Is it the Kossack way to hurl curses at Emmanuel Goldstein, while Big Brother looms in the distance? Is it the Kossack way to give in to mindless hate, to demonize those who support a team you may dislike?
As for the "perfect Bushite team" ... last year, there was a day I will cherish. For some reason, on that day, the Vice President was in the House that Ruth Built, and when the seventh inning stretch came, the image of the Vice President was put up on the giant color DiamondVision screen.
And the crowd booed.
The "perfect Bushite" Yankee Stadium crowd jeered the Vice President until his image was no longer on the screen.
I'll lay a nickel that if you rounded up five Yankee fans, three of them would be Kossacks at heart. Kossacks like myself. People who will, can, and do stand by your sides to face the oncoming nightmare of America under the Bush dynasty.

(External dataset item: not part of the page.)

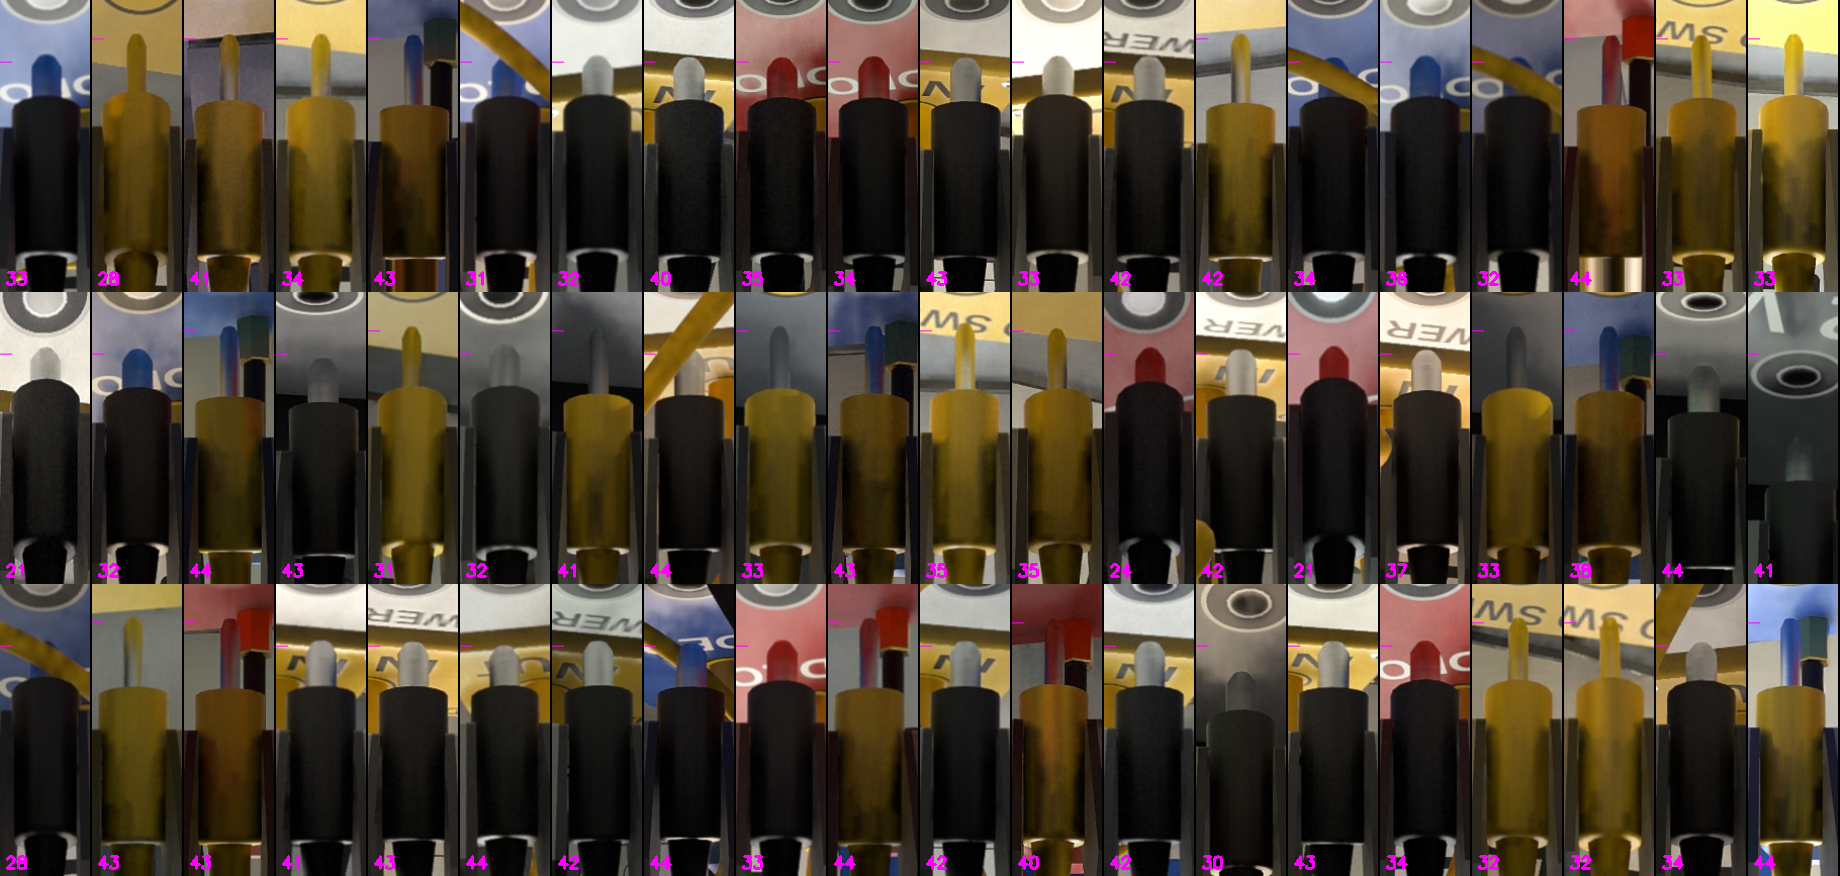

These are the fans you have been told it's right to hate. This is the team you've been encouraged to demonize.
And in the Yankees' defeat, the haters have been enabled, empowered, to the point where any amount of sadism is acceptable. Why not? They're the Yankees!
And before anyone says it's just sports ... what happens in sports can easily bleed out to society at large. Look at the effect of Jackie Robinson. Or Joe Louis. Or Hank Aaron.
I see people luxuriating in hate ... whether it be someone wearing a "Yankee Hater" hat, or someone participating in an anti-gay rally, or a dozen people being thrown out of their place of worship for opposing the President, while a cheer rises up among their peers...
Hate becomes legitimate. Emmanuel Goldstein lives, and Big Brother's power increases, because if there were not an enemy to focus upon, then the people might be tempted to look inward, towards themselves, for what is wrong with society.
And, lest we forget, the time may come for any of us - or all of us - to become the targets of that irrational hate.
"You lost; get over it. You don't have the right to complain." It sounds glorious to be able to say that to a Yankee fan, doesn't it?
Doesn't sound so great when it's a Republican member of Congress smacking down the Democrats, does it?